Dano La proposta è ASSURDA!
Questo 110 sta facendo veramente danni...
Non c'è più materiale, non ci sono operatori e manovalanza, non ci sono tecnici liberi... e mi sembra che non ci sia neanche più raziocinio...
Ma i cadaveri, si sa, scorrono lungo il fiume... basta attendere...

Se io eseguo il primo pagamento con bonifico parlante nel 2021, e quando uscirà la precompilata per il 730 2022 ancora non avrò finito i lavori con asseverazione e richiesta di cessione del credito, quel primo pagamento del 2021 dovrei trovarmelo automaticamente tra le detrazioni nel 730.
Mi è successo proprio quest'anno in quanto ho sostenuto una spesa a dicembre 2020 per una piccola opera di ristrutturazione. A gennaio ho effettuato pratica di cessione del credito a Poste Italiane e a Febbraio ho ricevuto il credito maturato, ma nella dichiarazione, il commercialista mi ha inserito (ha detto che è stato automatico ma non ho certezza) la cifra da portare in detrazione, nonostante io abbia ceduto il credito. Quindi ho fatto eliminare tale importo dalla dichiarazione. Però se no me ne fossi accorto...
Il commercialista mi ha confermato che il dato è scaturito direttamente dall'AdE, forse perchè il pagamento è avvenuto nel 2020 e la cessione del credito nel 2021... Ma non ho certezza...

saluti
 
Se esegui un bonifico nel 2021 non te lo troverai automaticamente nella precompilata 730/2022. Vedrai tra i dati che c'è un bonifico, ma non verrà compilato il modello 730 perchè il sistema non sa se quel pagamento è per superbonus, ecobonus, ristrutturazioni.
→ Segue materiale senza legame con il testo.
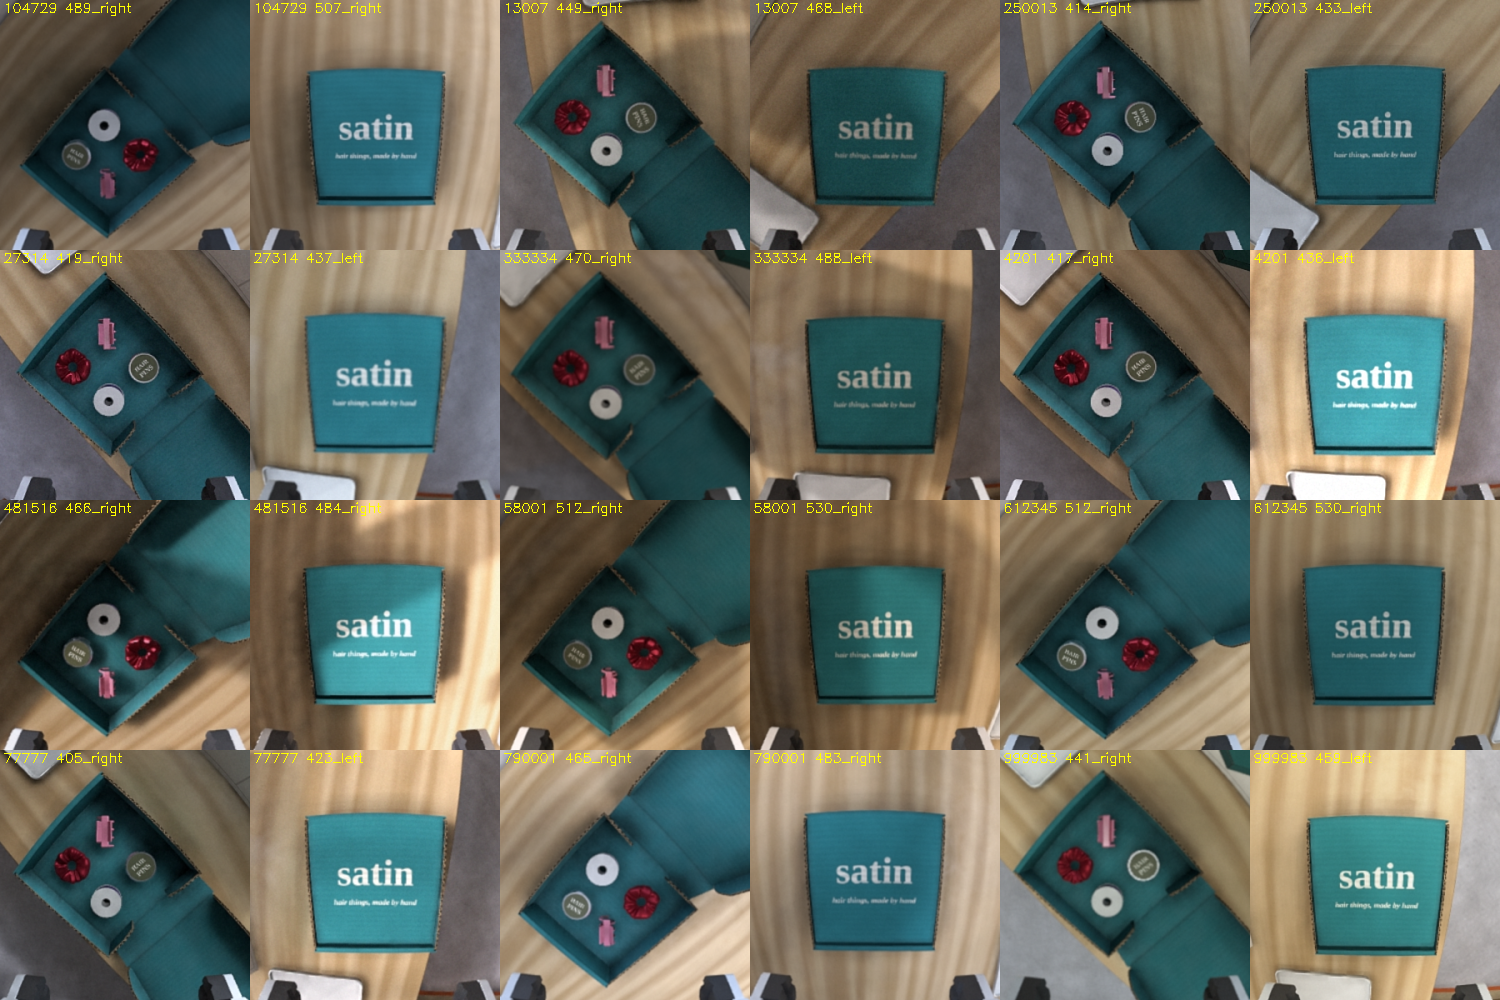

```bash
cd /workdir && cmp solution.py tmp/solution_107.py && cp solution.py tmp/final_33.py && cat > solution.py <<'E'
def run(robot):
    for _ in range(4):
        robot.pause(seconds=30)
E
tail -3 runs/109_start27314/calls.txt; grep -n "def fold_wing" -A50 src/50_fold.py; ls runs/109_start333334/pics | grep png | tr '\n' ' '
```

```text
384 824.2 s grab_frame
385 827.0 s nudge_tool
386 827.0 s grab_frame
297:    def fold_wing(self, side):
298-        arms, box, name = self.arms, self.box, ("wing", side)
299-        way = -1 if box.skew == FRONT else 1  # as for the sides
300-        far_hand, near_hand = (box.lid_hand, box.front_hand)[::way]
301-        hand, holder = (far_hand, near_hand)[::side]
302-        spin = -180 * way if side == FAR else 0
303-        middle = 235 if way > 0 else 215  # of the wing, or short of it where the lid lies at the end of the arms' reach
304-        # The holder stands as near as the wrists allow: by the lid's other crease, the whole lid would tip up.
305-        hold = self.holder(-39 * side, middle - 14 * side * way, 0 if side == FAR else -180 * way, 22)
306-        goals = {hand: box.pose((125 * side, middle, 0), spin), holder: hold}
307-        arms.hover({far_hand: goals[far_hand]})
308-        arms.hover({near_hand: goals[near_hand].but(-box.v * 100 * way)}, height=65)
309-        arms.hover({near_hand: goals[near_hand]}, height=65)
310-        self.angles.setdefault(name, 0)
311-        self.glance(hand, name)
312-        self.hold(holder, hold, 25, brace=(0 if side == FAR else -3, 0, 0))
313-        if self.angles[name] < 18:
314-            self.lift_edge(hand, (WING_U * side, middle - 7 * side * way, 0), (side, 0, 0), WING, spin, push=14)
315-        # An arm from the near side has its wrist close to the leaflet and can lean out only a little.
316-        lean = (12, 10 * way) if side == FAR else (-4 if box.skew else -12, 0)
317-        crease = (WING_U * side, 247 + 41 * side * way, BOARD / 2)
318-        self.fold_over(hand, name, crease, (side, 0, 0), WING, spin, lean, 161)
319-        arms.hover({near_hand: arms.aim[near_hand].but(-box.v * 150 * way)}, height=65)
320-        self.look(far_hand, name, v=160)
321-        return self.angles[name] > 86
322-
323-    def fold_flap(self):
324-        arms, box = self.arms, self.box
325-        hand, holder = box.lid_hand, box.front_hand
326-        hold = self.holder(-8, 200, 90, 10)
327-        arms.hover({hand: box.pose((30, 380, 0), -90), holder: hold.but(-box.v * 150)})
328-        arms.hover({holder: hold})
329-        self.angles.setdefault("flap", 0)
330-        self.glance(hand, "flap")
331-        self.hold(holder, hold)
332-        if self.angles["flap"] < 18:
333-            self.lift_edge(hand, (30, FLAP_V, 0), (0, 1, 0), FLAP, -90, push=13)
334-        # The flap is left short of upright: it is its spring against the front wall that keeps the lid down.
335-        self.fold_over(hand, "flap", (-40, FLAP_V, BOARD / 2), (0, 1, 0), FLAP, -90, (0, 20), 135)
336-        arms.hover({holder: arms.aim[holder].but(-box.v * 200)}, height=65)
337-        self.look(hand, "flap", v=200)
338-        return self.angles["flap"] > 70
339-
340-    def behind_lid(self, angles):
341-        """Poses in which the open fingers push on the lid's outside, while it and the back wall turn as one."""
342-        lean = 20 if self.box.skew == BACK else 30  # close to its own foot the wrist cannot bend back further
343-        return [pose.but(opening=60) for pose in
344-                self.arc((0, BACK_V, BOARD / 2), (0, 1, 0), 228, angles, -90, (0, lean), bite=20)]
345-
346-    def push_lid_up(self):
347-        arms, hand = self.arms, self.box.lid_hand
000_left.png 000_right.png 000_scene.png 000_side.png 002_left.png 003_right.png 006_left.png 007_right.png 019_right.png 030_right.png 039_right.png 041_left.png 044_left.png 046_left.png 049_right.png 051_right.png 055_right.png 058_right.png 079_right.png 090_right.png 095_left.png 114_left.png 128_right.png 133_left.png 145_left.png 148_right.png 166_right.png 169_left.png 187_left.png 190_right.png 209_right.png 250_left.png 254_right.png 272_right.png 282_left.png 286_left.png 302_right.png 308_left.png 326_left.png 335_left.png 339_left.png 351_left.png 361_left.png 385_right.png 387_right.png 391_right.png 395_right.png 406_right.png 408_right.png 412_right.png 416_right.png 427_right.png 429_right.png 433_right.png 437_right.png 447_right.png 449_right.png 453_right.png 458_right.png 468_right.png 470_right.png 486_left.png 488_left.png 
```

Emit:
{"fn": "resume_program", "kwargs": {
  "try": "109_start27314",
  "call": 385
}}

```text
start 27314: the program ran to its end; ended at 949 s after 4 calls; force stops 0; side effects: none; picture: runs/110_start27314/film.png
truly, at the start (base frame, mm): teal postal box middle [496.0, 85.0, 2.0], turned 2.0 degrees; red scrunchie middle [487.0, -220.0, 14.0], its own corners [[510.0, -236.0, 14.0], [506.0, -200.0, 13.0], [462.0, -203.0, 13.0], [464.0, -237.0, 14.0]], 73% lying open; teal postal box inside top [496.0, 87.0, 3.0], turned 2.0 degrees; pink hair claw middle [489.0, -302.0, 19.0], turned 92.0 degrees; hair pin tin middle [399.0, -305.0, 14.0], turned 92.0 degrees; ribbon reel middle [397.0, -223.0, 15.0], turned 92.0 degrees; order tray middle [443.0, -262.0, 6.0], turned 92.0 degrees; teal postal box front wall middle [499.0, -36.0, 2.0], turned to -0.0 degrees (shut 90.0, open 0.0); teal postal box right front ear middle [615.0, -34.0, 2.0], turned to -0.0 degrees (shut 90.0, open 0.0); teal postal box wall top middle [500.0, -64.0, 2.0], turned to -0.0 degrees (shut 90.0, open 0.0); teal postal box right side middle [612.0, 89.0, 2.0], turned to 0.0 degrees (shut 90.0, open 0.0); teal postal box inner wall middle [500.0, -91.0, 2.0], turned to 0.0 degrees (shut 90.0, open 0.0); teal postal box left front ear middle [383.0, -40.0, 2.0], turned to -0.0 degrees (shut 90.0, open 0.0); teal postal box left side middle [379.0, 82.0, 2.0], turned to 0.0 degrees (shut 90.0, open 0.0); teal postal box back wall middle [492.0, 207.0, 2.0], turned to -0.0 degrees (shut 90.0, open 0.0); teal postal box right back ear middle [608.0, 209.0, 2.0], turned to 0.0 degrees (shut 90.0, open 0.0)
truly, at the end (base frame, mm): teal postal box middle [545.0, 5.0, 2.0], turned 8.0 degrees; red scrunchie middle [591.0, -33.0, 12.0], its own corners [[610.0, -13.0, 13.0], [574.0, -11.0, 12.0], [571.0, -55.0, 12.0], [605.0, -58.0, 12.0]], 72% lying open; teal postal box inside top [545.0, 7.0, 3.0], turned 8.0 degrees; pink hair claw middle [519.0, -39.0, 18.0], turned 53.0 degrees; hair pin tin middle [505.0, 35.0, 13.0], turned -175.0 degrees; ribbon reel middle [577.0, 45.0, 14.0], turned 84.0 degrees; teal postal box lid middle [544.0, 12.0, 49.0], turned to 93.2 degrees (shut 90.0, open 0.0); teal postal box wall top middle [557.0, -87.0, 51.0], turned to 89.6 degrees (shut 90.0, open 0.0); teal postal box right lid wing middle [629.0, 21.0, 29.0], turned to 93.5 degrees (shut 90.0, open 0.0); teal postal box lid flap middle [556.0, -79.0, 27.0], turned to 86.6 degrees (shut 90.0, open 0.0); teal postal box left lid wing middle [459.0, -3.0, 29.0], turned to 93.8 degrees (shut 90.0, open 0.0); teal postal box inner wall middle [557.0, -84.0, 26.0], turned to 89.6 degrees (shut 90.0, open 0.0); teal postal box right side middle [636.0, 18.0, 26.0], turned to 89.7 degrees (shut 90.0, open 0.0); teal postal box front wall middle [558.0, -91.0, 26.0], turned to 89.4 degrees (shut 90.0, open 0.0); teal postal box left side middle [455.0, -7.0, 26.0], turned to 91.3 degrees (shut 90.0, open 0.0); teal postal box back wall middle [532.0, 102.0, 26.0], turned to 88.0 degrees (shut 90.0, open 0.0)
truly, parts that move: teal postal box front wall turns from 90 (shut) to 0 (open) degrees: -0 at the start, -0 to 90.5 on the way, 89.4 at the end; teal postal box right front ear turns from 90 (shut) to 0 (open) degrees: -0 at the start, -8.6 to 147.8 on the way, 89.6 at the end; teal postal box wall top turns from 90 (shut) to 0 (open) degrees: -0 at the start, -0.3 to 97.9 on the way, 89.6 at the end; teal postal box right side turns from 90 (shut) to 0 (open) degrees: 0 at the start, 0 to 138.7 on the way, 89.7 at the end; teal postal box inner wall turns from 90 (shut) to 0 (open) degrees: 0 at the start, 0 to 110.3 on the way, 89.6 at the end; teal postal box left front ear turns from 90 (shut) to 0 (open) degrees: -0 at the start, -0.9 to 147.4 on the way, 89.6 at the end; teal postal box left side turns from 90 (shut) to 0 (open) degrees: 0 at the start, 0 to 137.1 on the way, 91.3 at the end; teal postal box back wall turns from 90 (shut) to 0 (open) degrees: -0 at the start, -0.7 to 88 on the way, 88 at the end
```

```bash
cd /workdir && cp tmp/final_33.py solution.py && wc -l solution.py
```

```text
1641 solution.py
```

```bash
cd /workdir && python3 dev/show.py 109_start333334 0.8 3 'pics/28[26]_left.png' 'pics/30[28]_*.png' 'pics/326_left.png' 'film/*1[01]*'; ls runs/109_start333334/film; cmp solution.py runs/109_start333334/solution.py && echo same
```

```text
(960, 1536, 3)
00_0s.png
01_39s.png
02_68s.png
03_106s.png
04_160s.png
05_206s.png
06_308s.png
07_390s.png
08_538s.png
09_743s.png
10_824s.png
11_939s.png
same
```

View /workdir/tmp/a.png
Se è tua intenzione fruire della cessione del credito ed i lavori sono ancora in corso nel 2022, dovrai comunque cedere il credito per i bonifici effettuati nel 2021 ed inviare la comunicazione all'Agenzia delle Entrate entro Marzo 2022 (quest'anno avevano esteso il termine al 15 Aprile).
 
Se esegui un bonifico nel 2021 non te lo troverai automaticamente nella precompilata 730/2022. Vedrai tra i dati che c'è un bonifico, ma non verrà compilato il modello 730 perchè il sistema non sa se quel pagamento è per superbonus, ecobonus, ristrutturazioni.

Si esatto, lo vedrei tra le spese effettuate ma allora non dovrei inserirlo nel 730 se volessi cedere tale credito?

Se invece volessi tenermi la detrazione per quella specifica spesa del 2021 e cedere tutte le altre nel 2022? Potrei? E quindi andrei a inserirlo nel 730 2022?

Grazie
 
Si esatto, lo vedrei tra le spese effettuate ma allora non dovrei inserirlo nel 730 se volessi cedere tale credito?

Se invece volessi tenermi la detrazione per quella specifica spesa del 2021 e cedere tutte le altre nel 2022? Potrei? E quindi andrei a inserirlo nel 730 2022?

Grazie

La legge parla di possibilità di opzione tra detrazione o cessione credito/sconto in fattura per SAL. Devi vedere se puoi rientrare nella casistica prevista dalla legge: "L’opzione di cui al comma 1 può essere esercitata in relazione a ciascuno stato di avanzamento dei lavori. Ai fini del presente comma, per gli interventi di cui all’articolo 119 gli stati di avanzamento dei lavori non possono essere più di due per ciascun intervento complessivo e ciascuno stato di avanzamento deve riferirsi ad almeno il 30 per cento del medesimo intervento."
 
può convenire la sola detrazione del 65% e così uno sceglie al meglio senza dover sottostare ai diktat ed alle scelte non ottimali pel cliente da parte delle imprese rapaci del 110%?
 
può convenire la sola detrazione del 65% e così uno sceglie al meglio senza dover sottostare ai diktat ed alle scelte non ottimali pel cliente da parte delle imprese rapaci del 110%?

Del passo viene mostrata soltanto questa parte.